Still and all, things weren’t as bad as they might have been.

In the autumn of 2006, then Non-Partisan Association (NPA) Vancouver Mayor Sam Sullivan negotiated an agreement with B.C. Liberal Housing Minister Rich Coleman to build 12 new social housing projects in the City of Vancouver.

The original agreement Mayor Sullivan struck with the provincial government was to build 20 social housing projects — in 2007, Minister Coleman reconsidered Mayor Sullivan’s original 20 project proposal, signing on to build the full 20 social housing project contingent, with the understanding that the properties would be sold to the province for $1 apiece, and that the City of Vancouver would both expedite the construction of the projects — cutting all City Hall red tape — while foregoing the usual $1 million dollars for each project in development fees. The deal was done.

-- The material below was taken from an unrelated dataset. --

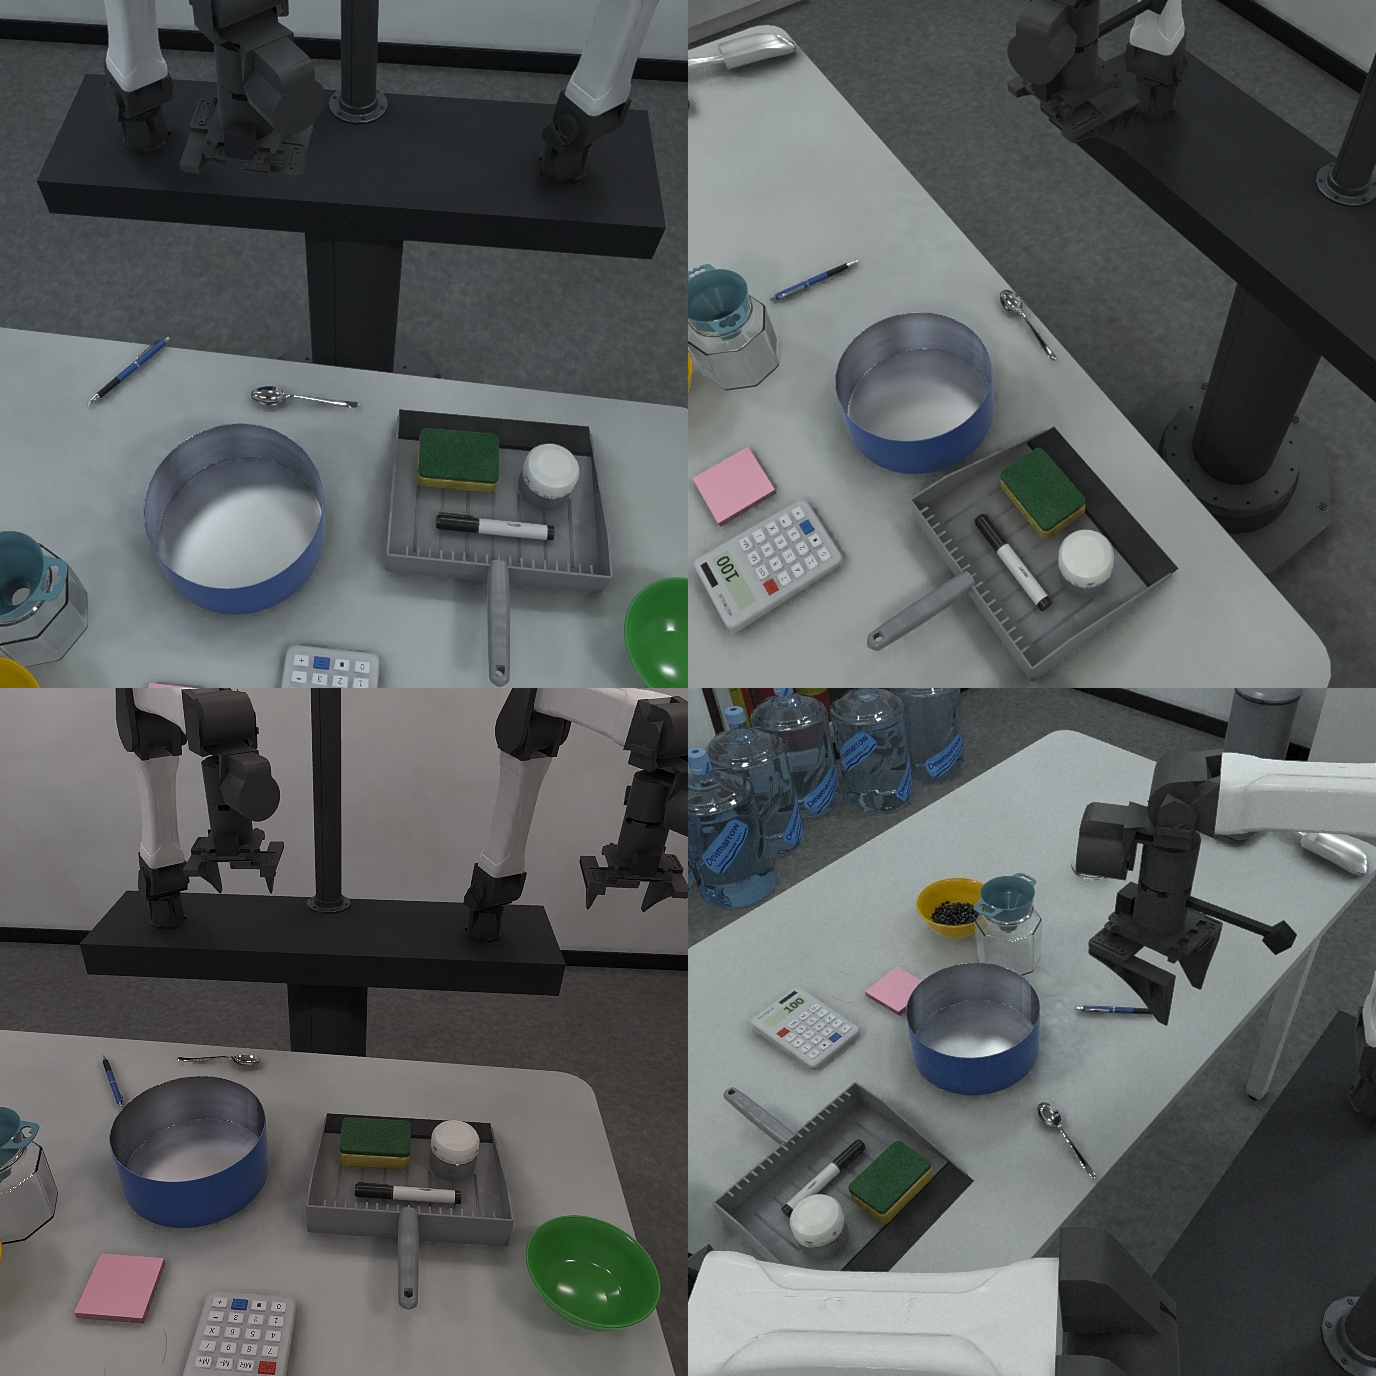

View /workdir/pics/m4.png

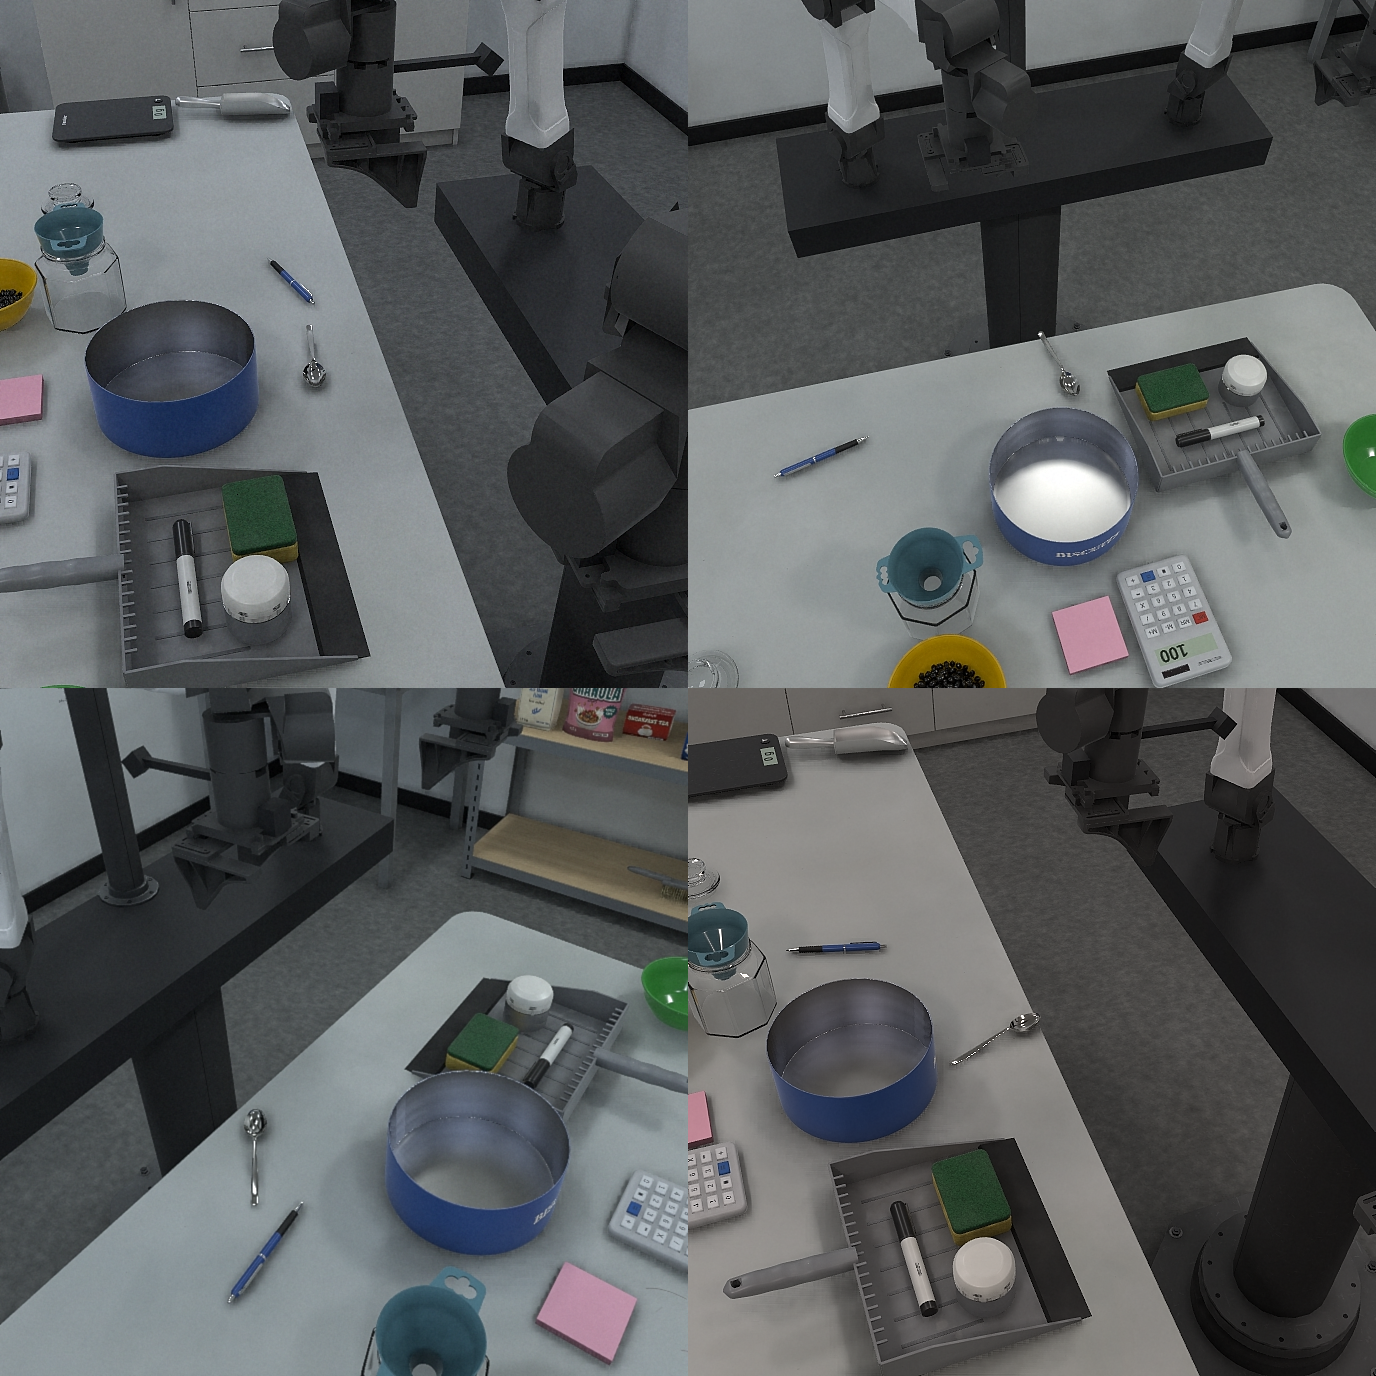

The actual number built: 14 social housing projects, with the final 6 projects jettisoned by Vision Vancouver when they were elected to civic government.

One of the first projects to open its doors was the McLaren Housing project, a 12-storey, 110 multi-tenant residential supportive social housing complex located at 1249 Howe Street, in downtown Vancouver, just south of Davie Street.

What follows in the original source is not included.